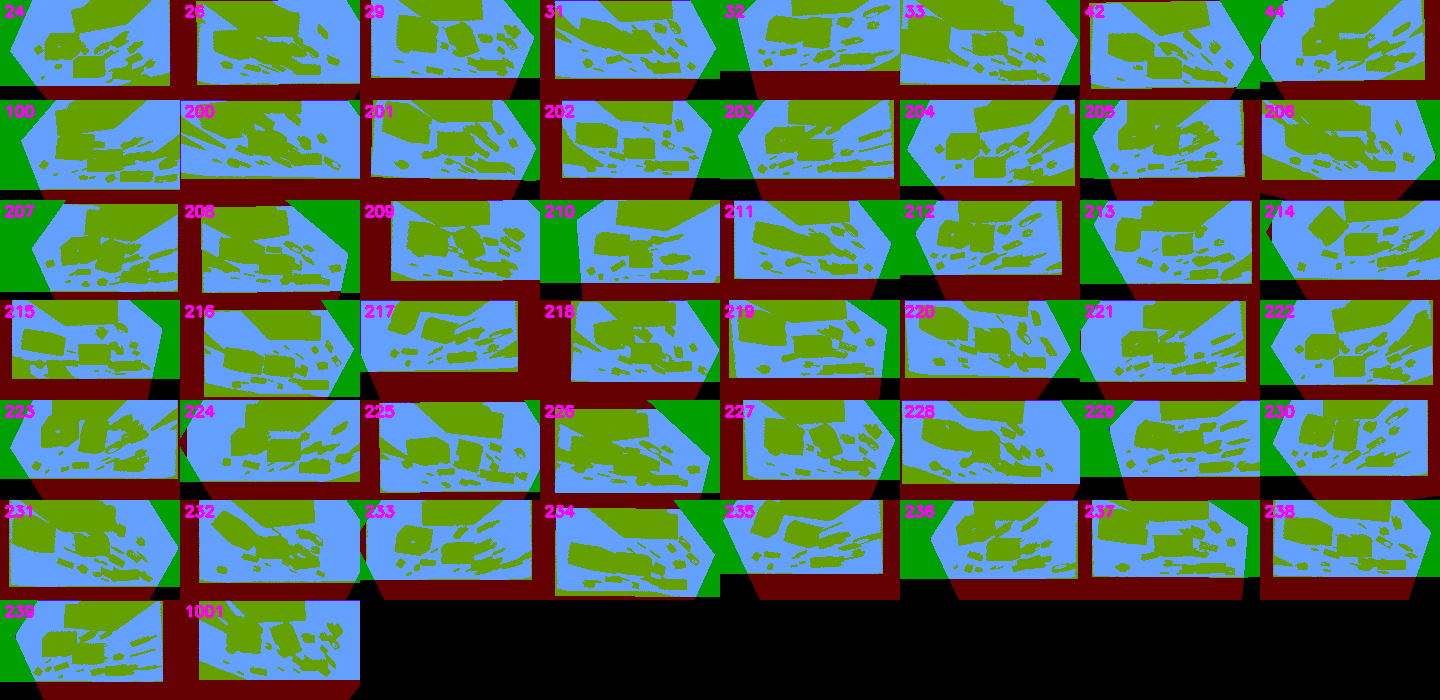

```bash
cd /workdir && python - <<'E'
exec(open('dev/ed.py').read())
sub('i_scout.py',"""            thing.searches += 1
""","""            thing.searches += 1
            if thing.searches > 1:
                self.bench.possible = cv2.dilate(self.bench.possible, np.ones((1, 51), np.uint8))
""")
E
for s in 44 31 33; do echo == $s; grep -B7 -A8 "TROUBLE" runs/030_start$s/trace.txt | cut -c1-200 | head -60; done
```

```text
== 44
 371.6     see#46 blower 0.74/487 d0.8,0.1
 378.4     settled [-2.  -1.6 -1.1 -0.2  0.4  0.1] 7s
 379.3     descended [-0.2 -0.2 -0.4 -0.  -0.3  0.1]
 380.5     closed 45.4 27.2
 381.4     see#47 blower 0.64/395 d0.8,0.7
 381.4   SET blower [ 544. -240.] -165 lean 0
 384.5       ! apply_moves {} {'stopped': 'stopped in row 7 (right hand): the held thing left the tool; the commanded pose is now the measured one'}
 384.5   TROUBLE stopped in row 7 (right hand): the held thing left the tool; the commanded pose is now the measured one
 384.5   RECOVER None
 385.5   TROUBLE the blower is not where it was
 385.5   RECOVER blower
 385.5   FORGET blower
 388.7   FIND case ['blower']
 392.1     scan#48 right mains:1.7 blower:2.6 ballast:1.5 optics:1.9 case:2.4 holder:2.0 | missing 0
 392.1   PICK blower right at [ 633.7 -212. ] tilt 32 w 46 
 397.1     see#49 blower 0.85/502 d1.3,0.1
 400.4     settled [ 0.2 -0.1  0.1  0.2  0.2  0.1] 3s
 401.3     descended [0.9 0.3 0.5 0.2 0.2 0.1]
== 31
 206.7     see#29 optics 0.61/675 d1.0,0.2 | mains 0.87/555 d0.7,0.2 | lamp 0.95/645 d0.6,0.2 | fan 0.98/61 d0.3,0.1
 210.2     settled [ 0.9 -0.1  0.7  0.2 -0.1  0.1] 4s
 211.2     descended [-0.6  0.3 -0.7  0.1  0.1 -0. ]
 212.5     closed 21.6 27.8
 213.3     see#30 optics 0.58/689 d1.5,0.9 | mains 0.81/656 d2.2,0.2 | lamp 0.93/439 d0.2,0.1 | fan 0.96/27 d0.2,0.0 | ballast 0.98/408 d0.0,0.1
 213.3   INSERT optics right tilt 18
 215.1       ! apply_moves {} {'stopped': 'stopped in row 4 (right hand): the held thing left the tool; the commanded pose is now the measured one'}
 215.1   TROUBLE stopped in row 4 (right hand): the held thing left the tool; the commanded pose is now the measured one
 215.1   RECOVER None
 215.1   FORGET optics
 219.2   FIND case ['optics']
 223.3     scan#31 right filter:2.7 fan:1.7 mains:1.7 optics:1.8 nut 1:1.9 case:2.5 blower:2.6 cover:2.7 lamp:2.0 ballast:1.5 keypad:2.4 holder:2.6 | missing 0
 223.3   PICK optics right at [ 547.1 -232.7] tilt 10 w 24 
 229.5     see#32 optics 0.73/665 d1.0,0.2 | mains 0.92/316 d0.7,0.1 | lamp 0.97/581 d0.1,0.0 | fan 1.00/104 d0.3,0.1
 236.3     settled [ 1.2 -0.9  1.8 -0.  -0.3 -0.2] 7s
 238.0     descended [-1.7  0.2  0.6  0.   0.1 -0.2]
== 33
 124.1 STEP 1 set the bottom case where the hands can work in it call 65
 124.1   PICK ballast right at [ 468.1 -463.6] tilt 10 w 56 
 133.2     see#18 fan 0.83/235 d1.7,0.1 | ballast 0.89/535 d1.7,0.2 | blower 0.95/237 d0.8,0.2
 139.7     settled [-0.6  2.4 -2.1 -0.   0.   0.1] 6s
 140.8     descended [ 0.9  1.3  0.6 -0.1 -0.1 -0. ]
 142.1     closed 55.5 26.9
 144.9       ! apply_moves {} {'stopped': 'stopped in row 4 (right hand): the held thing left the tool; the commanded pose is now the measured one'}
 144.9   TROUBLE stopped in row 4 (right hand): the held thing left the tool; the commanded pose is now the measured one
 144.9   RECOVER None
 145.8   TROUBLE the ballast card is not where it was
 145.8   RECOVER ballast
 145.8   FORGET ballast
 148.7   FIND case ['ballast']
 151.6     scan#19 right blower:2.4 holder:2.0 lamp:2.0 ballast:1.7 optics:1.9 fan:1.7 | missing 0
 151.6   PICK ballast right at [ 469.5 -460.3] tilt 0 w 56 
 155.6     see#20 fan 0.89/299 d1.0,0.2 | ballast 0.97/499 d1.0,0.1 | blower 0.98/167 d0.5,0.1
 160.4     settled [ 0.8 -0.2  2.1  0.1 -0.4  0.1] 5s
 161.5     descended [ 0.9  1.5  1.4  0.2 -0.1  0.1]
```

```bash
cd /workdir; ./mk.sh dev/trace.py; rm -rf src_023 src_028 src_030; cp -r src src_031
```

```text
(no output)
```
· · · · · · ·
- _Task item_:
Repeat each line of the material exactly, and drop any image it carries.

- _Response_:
```bash
cd /workdir && python - <<'E'
exec(open('dev/ed.py').read())
sub('i_scout.py',"""            thing.searches += 1
""","""            thing.searches += 1
            if thing.searches > 1:
                self.bench.possible = cv2.dilate(self.bench.possible, np.ones((1, 51), np.uint8))
""")
E
for s in 44 31 33; do echo == $s; grep -B7 -A8 "TROUBLE" runs/030_start$s/trace.txt | cut -c1-200 | head -60; done
```

```text
== 44
 371.6     see#46 blower 0.74/487 d0.8,0.1
 378.4     settled [-2.  -1.6 -1.1 -0.2  0.4  0.1] 7s
 379.3     descended [-0.2 -0.2 -0.4 -0.  -0.3  0.1]
 380.5     closed 45.4 27.2
 381.4     see#47 blower 0.64/395 d0.8,0.7
 381.4   SET blower [ 544. -240.] -165 lean 0
 384.5       ! apply_moves {} {'stopped': 'stopped in row 7 (right hand): the held thing left the tool; the commanded pose is now the measured one'}
 384.5   TROUBLE stopped in row 7 (right hand): the held thing left the tool; the commanded pose is now the measured one
 384.5   RECOVER None
 385.5   TROUBLE the blower is not where it was
 385.5   RECOVER blower
 385.5   FORGET blower
 388.7   FIND case ['blower']
 392.1     scan#48 right mains:1.7 blower:2.6 ballast:1.5 optics:1.9 case:2.4 holder:2.0 | missing 0
 392.1   PICK blower right at [ 633.7 -212. ] tilt 32 w 46 
 397.1     see#49 blower 0.85/502 d1.3,0.1
 400.4     settled [ 0.2 -0.1  0.1  0.2  0.2  0.1] 3s
 401.3     descended [0.9 0.3 0.5 0.2 0.2 0.1]
== 31
 206.7     see#29 optics 0.61/675 d1.0,0.2 | mains 0.87/555 d0.7,0.2 | lamp 0.95/645 d0.6,0.2 | fan 0.98/61 d0.3,0.1
 210.2     settled [ 0.9 -0.1  0.7  0.2 -0.1  0.1] 4s
 211.2     descended [-0.6  0.3 -0.7  0.1  0.1 -0. ]
 212.5     closed 21.6 27.8
 213.3     see#30 optics 0.58/689 d1.5,0.9 | mains 0.81/656 d2.2,0.2 | lamp 0.93/439 d0.2,0.1 | fan 0.96/27 d0.2,0.0 | ballast 0.98/408 d0.0,0.1
 213.3   INSERT optics right tilt 18
 215.1       ! apply_moves {} {'stopped': 'stopped in row 4 (right hand): the held thing left the tool; the commanded pose is now the measured one'}
 215.1   TROUBLE stopped in row 4 (right hand): the held thing left the tool; the commanded pose is now the measured one
 215.1   RECOVER None
 215.1   FORGET optics
 219.2   FIND case ['optics']
 223.3     scan#31 right filter:2.7 fan:1.7 mains:1.7 optics:1.8 nut 1:1.9 case:2.5 blower:2.6 cover:2.7 lamp:2.0 ballast:1.5 keypad:2.4 holder:2.6 | missing 0
 223.3   PICK optics right at [ 547.1 -232.7] tilt 10 w 24 
 229.5     see#32 optics 0.73/665 d1.0,0.2 | mains 0.92/316 d0.7,0.1 | lamp 0.97/581 d0.1,0.0 | fan 1.00/104 d0.3,0.1
 236.3     settled [ 1.2 -0.9  1.8 -0.  -0.3 -0.2] 7s
 238.0     descended [-1.7  0.2  0.6  0.   0.1 -0.2]
== 33
 124.1 STEP 1 set the bottom case where the hands can work in it call 65
 124.1   PICK ballast right at [ 468.1 -463.6] tilt 10 w 56 
 133.2     see#18 fan 0.83/235 d1.7,0.1 | ballast 0.89/535 d1.7,0.2 | blower 0.95/237 d0.8,0.2
 139.7     settled [-0.6  2.4 -2.1 -0.   0.   0.1] 6s
 140.8     descended [ 0.9  1.3  0.6 -0.1 -0.1 -0. ]
 142.1     closed 55.5 26.9
 144.9       ! apply_moves {} {'stopped': 'stopped in row 4 (right hand): the held thing left the tool; the commanded pose is now the measured one'}
 144.9   TROUBLE stopped in row 4 (right hand): the held thing left the tool; the commanded pose is now the measured one
 144.9   RECOVER None
 145.8   TROUBLE the ballast card is not where it was
 145.8   RECOVER ballast
 145.8   FORGET ballast
 148.7   FIND case ['ballast']
 151.6     scan#19 right blower:2.4 holder:2.0 lamp:2.0 ballast:1.7 optics:1.9 fan:1.7 | missing 0
 151.6   PICK ballast right at [ 469.5 -460.3] tilt 0 w 56 
 155.6     see#20 fan 0.89/299 d1.0,0.2 | ballast 0.97/499 d1.0,0.1 | blower 0.98/167 d0.5,0.1
 160.4     settled [ 0.8 -0.2  2.1  0.1 -0.4  0.1] 5s
 161.5     descended [ 0.9  1.5  1.4  0.2 -0.1  0.1]
```

```bash
cd /workdir; ./mk.sh dev/trace.py; rm -rf src_023 src_028 src_030; cp -r src src_031
```

```text
(no output)
```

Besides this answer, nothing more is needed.